Basílica de Santa María de Aracoeli
En su homilía durante la oración de los cristianos del martes 20 de octubre en la Oración por la Paz, el papa Francisco celebró el don de poder rezar todos juntos. Sobre el texto de la Pasión del Señor y de la tentación que se cierne sobre Él, frente a la invitación de salvarse a sí mismo (Mc 15,30), sin pensar en los demás, la calificó como una tentación crucial, que nos amenaza a todos. Es la forma de pensar solo en nosotros, en nuestros problemas y que lo demás no importa.
Los que le dicen: «Sálvate a ti mismo bajando de la cruz», no tenían compasión.

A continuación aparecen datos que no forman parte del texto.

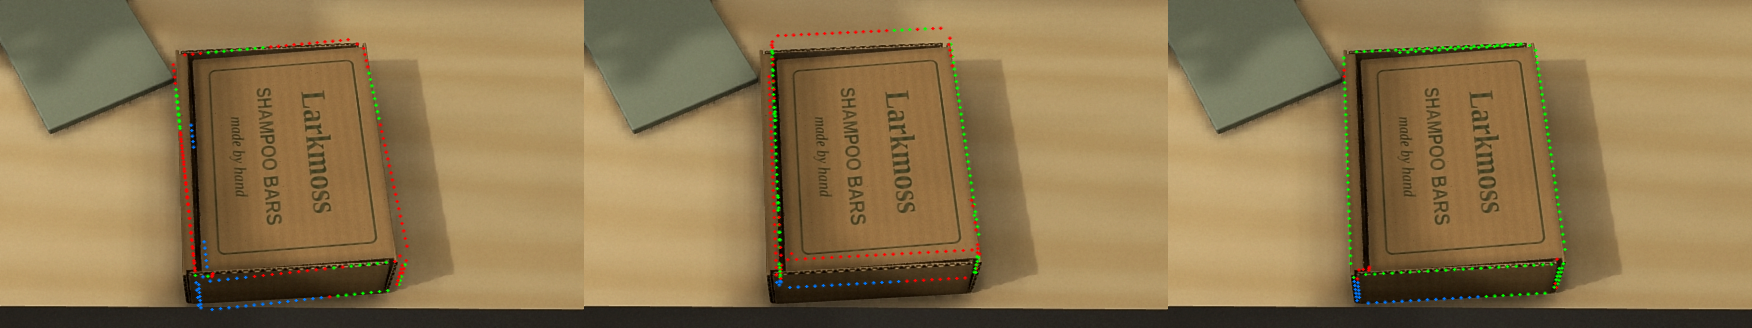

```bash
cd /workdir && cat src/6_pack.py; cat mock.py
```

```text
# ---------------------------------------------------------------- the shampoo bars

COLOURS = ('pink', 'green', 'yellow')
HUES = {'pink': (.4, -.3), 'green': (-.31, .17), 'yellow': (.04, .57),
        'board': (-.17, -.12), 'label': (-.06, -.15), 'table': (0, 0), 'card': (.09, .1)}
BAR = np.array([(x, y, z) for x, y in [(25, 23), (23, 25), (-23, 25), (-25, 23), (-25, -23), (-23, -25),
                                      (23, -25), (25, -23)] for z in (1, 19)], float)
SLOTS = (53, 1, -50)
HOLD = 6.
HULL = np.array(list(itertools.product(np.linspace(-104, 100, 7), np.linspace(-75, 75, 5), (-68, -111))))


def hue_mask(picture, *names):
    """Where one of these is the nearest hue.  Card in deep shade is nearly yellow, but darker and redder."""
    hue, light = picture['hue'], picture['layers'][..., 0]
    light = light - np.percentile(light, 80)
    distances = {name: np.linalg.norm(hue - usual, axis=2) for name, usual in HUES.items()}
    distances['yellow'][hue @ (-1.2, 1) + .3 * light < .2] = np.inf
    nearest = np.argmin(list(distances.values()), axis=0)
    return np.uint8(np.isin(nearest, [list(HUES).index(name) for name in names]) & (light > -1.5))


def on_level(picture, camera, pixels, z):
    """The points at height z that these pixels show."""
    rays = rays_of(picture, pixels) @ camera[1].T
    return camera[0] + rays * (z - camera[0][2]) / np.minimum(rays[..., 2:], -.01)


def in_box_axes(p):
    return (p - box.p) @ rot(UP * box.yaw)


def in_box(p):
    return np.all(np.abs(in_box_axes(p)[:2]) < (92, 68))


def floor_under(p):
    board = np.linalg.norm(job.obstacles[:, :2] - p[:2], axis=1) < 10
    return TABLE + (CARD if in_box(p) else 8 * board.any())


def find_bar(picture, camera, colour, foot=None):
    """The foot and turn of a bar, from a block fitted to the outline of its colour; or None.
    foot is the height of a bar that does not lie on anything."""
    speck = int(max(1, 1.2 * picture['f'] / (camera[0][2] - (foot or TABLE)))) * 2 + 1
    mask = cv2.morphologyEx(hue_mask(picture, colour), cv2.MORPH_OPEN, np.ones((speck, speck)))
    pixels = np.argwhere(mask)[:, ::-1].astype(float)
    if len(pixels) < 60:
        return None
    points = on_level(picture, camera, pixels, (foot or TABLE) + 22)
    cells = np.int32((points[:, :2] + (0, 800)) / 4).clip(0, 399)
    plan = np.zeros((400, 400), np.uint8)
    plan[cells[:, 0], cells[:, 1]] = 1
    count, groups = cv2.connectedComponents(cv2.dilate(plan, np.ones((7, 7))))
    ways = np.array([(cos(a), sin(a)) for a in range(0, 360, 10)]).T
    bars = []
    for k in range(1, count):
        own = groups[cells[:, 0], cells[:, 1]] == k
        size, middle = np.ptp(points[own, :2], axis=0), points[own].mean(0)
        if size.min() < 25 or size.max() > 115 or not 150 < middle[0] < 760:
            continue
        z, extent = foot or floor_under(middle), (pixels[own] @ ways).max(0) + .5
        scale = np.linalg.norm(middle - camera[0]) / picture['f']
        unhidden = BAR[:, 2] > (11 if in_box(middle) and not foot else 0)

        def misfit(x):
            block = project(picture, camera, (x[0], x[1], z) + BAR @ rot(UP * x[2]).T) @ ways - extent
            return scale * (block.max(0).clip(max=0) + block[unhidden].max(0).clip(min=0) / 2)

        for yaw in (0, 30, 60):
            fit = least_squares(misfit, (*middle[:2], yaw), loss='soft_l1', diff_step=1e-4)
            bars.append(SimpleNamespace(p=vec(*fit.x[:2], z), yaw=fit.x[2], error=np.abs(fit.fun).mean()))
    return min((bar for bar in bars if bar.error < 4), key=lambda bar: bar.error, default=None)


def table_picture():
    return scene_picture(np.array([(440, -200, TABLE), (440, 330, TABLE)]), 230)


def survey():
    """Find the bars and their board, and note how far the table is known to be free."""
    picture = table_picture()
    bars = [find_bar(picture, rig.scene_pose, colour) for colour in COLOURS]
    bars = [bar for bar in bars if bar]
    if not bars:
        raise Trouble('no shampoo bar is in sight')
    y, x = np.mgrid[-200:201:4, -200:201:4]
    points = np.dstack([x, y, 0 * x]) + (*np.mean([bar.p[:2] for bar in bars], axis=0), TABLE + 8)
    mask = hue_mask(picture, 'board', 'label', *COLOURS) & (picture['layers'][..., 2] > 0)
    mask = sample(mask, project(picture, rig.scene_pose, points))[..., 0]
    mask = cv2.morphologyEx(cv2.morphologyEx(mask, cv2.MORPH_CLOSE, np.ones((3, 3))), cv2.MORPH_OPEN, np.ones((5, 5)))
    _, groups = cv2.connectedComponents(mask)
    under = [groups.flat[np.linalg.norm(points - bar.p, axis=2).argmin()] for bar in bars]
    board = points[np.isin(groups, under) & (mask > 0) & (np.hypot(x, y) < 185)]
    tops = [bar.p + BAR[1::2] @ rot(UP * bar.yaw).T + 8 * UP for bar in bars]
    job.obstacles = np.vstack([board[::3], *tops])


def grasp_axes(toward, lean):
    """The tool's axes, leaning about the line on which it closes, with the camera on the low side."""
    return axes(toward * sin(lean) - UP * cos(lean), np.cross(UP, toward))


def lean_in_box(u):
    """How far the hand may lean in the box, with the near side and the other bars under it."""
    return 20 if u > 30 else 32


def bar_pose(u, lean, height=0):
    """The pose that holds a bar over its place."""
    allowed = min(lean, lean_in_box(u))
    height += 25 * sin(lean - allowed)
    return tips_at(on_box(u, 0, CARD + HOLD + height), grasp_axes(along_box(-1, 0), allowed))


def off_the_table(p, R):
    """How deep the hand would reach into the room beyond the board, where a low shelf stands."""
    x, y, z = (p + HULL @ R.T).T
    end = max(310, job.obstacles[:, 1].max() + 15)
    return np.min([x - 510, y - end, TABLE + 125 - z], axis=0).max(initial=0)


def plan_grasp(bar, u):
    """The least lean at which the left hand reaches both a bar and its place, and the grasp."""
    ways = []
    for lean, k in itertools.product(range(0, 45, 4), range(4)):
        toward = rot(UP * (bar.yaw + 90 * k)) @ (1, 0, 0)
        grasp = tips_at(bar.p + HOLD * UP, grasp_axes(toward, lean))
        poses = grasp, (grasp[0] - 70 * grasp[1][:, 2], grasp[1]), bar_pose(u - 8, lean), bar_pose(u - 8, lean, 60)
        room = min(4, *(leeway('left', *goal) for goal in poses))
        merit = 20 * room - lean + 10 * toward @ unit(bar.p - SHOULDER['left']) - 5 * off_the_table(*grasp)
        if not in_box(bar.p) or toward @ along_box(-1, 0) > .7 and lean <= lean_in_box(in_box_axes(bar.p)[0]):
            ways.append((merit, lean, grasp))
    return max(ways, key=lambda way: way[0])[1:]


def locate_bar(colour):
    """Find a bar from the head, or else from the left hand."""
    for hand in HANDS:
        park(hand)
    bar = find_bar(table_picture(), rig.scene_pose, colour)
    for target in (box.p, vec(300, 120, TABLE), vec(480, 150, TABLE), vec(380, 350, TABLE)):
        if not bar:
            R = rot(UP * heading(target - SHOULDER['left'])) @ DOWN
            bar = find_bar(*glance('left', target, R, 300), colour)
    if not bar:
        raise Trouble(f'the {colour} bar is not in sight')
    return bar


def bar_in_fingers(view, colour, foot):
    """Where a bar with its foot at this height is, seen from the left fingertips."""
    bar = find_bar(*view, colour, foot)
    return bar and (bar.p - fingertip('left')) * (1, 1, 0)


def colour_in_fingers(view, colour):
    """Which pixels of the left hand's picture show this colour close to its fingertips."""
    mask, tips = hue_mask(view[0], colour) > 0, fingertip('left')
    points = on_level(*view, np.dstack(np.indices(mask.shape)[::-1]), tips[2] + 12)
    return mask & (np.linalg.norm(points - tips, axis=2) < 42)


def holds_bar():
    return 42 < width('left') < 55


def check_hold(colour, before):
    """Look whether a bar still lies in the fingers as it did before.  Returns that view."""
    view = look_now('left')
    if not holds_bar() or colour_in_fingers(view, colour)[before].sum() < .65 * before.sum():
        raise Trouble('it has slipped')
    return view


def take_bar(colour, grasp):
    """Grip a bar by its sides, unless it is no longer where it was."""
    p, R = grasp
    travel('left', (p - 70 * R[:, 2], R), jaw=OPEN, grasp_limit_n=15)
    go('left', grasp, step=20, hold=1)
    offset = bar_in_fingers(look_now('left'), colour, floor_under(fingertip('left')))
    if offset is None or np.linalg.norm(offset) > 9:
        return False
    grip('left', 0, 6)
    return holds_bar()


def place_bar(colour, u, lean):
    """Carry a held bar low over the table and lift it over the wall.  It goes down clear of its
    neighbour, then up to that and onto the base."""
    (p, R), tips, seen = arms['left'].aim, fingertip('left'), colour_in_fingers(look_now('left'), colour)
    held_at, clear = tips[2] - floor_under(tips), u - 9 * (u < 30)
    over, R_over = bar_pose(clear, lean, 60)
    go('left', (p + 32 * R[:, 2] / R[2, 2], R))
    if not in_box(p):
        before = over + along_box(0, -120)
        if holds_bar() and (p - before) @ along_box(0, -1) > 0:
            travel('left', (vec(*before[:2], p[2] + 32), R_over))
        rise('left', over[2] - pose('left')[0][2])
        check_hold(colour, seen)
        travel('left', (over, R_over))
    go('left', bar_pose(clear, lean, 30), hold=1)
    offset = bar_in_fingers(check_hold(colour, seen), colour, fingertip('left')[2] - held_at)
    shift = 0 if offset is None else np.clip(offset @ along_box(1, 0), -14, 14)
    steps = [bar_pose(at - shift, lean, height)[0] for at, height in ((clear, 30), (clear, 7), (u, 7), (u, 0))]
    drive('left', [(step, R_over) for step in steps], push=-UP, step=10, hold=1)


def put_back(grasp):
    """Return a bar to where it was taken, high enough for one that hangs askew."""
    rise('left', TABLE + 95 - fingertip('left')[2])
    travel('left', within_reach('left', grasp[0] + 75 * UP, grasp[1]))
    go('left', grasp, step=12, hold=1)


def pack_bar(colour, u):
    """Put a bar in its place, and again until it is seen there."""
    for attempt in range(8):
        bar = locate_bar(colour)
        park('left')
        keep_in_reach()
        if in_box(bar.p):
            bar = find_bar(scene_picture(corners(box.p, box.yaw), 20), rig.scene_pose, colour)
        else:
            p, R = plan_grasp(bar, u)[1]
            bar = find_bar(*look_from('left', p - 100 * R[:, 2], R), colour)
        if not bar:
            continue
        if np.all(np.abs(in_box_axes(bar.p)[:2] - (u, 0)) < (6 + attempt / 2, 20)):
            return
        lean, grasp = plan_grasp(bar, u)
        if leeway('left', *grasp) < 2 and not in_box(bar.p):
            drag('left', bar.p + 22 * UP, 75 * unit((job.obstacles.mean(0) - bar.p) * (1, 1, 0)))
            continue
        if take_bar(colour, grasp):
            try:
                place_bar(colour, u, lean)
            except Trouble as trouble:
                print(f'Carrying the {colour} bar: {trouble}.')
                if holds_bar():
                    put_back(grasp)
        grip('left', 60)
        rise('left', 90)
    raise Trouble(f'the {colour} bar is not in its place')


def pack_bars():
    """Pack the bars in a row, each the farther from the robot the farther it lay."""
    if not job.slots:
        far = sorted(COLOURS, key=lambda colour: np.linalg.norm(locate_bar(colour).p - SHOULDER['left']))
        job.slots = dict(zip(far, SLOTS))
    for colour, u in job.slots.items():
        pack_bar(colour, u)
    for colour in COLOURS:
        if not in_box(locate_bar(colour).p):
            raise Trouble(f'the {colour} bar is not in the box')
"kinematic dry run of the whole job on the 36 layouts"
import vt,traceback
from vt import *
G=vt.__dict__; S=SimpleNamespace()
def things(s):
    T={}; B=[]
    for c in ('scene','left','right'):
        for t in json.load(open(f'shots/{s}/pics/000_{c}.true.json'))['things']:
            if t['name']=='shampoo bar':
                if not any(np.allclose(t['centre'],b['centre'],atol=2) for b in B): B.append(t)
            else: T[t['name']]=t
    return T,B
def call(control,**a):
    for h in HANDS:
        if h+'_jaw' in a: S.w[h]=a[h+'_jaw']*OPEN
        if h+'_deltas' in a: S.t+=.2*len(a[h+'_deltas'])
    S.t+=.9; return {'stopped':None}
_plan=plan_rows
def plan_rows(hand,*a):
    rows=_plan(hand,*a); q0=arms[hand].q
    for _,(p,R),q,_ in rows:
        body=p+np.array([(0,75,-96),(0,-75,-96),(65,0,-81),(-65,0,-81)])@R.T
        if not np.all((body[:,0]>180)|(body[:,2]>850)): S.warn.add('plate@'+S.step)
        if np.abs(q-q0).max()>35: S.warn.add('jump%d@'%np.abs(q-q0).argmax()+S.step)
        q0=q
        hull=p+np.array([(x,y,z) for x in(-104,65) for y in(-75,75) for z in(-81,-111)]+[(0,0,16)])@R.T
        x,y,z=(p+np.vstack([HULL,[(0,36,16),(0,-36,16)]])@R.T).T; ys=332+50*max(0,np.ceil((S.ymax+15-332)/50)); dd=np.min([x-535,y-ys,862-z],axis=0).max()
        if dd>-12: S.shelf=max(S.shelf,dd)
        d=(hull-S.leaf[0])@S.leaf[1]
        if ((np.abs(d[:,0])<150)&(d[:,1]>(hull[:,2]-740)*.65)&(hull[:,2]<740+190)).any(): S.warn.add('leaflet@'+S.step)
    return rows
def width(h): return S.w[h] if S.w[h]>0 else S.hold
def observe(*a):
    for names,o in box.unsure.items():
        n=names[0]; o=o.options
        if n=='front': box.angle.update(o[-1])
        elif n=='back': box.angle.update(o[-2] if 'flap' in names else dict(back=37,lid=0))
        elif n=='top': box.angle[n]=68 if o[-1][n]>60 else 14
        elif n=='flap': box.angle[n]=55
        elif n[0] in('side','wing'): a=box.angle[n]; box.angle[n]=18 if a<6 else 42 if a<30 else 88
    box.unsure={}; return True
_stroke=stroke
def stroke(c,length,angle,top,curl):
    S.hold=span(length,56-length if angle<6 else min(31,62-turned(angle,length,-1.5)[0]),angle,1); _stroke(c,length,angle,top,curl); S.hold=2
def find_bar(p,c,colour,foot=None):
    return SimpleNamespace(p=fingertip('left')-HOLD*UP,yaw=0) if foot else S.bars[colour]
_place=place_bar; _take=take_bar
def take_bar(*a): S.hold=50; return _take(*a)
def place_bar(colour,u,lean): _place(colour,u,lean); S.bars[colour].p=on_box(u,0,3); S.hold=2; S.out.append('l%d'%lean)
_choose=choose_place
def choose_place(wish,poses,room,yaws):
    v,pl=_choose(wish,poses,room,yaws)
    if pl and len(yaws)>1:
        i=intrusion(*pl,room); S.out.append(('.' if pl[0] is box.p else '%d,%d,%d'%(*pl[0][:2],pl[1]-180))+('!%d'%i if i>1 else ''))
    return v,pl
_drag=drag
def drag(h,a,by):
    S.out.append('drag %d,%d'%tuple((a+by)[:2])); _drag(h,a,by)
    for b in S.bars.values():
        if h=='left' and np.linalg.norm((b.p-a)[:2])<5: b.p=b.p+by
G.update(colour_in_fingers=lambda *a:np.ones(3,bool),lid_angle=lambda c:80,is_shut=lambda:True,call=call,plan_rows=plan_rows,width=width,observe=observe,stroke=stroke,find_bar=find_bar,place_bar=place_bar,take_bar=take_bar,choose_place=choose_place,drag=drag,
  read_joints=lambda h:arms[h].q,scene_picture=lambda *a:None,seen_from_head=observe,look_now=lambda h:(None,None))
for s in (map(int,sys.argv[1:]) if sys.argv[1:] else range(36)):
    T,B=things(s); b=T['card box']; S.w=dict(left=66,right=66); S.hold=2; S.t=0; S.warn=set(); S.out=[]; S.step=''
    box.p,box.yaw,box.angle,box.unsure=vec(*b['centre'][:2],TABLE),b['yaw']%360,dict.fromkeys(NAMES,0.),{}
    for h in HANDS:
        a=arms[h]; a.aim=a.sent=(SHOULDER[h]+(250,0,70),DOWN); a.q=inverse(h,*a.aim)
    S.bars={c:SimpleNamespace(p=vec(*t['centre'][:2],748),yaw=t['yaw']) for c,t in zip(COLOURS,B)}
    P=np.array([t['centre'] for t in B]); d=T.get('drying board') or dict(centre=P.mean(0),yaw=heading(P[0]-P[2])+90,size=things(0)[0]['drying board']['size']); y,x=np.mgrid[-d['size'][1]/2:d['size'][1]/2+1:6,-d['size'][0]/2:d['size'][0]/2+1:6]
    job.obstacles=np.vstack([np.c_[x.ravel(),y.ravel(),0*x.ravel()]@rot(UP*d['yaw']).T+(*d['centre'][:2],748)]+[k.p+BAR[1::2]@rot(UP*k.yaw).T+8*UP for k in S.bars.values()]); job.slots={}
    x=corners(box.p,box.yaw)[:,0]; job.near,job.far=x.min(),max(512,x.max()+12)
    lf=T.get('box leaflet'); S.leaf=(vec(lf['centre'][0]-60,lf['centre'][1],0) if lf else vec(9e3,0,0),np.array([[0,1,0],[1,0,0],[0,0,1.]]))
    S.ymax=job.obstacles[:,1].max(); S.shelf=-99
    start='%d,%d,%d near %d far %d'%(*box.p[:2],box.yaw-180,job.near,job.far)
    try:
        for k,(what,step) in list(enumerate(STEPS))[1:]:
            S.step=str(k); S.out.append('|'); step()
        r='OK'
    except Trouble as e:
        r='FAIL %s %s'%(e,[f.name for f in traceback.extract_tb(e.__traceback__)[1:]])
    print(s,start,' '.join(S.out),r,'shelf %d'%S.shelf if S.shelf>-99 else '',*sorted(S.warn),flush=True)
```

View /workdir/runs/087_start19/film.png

Simplemente querían “ver milagros”. A veces nosotros preferiríamos a veces un dios espectacular más que compasivo, un dios que se impone con la fuerza y desbarata a los que nos odian. Pero esto no es de Dios, es nuestro yo.
En un segundo momento, dan un paso al frente los jefes de los sacerdotes y los escribas. Los que habían condenado a Jesús porque representaba un peligro. Pero todos somos especialistas en colgar en la cruz a los demás con tal de salvarnos a nosotros mismos. Jesús, en cambio, se deja clavar para enseñarnos a no descargar el mal sobre los demás.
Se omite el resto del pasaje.